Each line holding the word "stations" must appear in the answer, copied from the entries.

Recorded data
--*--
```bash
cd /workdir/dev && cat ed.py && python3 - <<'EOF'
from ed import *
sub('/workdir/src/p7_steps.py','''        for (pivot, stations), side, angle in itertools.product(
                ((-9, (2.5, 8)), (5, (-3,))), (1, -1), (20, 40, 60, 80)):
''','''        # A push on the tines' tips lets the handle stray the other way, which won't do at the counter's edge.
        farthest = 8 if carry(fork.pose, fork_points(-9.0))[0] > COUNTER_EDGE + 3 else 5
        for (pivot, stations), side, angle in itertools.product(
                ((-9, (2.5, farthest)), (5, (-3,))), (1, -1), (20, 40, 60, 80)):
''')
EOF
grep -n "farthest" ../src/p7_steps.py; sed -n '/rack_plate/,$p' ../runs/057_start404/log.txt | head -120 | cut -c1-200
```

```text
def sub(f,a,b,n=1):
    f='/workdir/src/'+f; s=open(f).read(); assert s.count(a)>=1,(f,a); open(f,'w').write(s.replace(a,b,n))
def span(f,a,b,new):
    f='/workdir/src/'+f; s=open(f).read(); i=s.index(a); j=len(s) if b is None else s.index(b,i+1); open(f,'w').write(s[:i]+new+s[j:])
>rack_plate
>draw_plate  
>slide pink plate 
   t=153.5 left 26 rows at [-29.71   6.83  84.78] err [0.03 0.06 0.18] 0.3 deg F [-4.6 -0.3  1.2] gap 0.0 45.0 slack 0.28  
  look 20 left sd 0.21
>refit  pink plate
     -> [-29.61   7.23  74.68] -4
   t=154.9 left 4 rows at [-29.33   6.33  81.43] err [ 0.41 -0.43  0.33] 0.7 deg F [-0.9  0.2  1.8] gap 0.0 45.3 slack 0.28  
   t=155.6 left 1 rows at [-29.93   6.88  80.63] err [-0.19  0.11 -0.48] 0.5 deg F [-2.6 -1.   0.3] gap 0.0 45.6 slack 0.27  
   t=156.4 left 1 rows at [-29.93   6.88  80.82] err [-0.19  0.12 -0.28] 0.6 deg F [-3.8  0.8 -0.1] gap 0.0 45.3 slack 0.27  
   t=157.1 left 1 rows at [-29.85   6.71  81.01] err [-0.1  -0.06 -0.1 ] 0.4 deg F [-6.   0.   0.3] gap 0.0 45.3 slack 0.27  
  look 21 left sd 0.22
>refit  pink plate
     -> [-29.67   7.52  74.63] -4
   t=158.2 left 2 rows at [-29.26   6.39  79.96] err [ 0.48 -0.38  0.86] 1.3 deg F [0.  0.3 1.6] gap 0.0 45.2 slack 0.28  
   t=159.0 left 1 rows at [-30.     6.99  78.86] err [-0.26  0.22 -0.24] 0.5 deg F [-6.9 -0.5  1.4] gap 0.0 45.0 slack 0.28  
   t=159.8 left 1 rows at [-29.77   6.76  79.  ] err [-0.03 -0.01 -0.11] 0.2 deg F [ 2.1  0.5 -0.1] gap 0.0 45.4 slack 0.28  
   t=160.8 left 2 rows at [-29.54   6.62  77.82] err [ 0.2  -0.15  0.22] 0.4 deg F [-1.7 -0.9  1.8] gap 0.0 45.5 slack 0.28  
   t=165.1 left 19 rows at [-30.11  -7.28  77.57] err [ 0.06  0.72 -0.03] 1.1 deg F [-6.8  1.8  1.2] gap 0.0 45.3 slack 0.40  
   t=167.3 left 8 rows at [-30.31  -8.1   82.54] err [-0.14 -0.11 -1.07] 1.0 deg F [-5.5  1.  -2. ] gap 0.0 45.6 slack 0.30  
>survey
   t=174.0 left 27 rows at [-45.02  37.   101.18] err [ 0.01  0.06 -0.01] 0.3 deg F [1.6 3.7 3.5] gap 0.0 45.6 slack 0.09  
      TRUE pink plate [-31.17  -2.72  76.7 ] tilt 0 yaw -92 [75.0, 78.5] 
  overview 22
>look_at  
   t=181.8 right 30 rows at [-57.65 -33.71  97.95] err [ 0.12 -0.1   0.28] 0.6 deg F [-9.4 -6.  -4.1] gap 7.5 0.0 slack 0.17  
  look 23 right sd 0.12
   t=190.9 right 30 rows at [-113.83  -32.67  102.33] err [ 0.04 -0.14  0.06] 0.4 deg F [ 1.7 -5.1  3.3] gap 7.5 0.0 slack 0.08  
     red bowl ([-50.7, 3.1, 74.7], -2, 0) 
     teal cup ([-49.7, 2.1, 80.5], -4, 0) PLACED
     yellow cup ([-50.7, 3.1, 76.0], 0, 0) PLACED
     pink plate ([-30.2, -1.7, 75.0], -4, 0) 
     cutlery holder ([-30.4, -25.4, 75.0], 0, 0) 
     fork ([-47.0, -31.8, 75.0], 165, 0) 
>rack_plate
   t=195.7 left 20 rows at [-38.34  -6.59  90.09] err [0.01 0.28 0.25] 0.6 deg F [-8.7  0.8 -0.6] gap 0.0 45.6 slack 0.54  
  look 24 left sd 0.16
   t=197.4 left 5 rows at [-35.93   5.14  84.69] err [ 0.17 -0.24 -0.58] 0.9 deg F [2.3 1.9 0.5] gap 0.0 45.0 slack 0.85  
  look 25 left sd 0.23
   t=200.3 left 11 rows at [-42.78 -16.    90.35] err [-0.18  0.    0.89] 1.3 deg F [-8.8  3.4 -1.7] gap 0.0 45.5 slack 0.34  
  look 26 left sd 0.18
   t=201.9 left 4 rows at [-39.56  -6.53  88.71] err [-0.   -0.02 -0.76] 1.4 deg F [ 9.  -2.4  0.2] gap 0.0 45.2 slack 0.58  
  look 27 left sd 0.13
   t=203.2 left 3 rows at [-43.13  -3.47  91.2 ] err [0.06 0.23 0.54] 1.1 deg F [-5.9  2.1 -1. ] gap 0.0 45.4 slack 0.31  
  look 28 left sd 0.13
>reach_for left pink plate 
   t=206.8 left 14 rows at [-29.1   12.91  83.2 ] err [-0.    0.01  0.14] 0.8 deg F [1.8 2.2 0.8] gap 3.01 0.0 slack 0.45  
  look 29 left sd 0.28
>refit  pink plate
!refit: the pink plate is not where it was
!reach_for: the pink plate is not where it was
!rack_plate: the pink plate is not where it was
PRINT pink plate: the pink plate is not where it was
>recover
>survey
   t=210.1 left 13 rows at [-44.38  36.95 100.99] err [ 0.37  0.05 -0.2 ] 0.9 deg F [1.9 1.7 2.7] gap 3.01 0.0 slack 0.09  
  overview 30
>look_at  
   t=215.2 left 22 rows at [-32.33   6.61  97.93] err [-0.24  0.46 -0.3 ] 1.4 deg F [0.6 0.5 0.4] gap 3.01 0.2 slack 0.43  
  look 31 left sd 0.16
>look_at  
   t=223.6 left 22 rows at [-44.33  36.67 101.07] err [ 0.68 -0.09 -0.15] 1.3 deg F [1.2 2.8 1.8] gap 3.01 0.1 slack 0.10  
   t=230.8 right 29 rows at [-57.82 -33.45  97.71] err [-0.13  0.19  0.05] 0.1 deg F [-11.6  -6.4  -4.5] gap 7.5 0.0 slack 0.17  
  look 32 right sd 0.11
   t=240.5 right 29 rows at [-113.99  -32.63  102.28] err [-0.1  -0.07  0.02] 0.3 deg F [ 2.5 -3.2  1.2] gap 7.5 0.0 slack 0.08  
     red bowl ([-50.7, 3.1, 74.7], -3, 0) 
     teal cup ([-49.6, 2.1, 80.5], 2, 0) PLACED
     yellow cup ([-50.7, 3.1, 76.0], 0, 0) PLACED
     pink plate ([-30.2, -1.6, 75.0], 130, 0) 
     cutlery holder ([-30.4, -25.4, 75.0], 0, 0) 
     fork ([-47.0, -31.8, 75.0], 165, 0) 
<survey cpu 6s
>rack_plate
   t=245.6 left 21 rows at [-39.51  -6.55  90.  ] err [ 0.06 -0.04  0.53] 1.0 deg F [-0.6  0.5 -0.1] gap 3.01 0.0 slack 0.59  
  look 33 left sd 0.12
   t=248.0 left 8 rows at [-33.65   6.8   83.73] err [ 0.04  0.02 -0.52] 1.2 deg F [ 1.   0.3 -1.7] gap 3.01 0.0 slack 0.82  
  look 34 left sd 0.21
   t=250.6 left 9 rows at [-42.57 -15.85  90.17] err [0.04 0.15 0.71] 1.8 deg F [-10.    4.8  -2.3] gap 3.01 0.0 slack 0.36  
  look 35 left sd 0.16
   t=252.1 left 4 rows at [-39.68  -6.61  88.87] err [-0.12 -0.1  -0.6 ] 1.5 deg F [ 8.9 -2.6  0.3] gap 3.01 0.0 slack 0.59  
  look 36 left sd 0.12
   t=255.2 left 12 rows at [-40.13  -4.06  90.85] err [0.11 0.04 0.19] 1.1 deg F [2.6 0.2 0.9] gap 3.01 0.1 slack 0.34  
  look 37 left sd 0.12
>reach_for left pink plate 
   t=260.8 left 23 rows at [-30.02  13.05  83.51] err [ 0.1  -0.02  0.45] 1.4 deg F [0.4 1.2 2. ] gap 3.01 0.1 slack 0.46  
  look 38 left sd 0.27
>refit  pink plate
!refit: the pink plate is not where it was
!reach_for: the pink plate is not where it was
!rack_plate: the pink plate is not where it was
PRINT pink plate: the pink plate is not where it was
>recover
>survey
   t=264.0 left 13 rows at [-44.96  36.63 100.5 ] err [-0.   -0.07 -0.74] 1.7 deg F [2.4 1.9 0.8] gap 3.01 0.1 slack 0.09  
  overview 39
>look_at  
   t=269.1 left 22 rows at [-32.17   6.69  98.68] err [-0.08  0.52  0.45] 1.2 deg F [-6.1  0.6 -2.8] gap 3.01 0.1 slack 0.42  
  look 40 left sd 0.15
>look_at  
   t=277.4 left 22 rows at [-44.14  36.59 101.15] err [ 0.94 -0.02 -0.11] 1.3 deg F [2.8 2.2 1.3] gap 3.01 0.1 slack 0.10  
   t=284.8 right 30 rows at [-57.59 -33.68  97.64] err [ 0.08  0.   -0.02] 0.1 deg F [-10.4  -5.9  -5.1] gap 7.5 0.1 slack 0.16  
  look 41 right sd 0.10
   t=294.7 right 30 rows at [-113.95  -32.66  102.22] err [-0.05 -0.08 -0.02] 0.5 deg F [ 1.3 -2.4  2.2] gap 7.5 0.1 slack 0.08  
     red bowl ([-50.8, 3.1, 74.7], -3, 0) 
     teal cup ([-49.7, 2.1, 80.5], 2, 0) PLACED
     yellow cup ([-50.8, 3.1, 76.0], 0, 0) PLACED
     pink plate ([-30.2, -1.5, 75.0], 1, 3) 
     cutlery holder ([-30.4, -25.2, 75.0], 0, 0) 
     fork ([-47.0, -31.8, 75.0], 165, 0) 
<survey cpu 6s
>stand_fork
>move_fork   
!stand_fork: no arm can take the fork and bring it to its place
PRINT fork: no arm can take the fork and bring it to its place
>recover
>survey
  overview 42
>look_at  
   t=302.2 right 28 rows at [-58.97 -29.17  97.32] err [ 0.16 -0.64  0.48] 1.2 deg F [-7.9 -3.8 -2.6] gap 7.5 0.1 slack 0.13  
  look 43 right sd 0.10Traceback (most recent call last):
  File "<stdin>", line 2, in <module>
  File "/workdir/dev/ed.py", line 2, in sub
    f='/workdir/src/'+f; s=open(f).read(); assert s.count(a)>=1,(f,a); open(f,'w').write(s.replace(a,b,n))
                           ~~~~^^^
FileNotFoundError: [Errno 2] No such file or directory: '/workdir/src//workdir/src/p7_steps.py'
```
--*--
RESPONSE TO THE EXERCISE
sub('/workdir/src/p7_steps.py','''        for (pivot, stations), side, angle in itertools.product(
        for (pivot, stations), side, angle in itertools.product(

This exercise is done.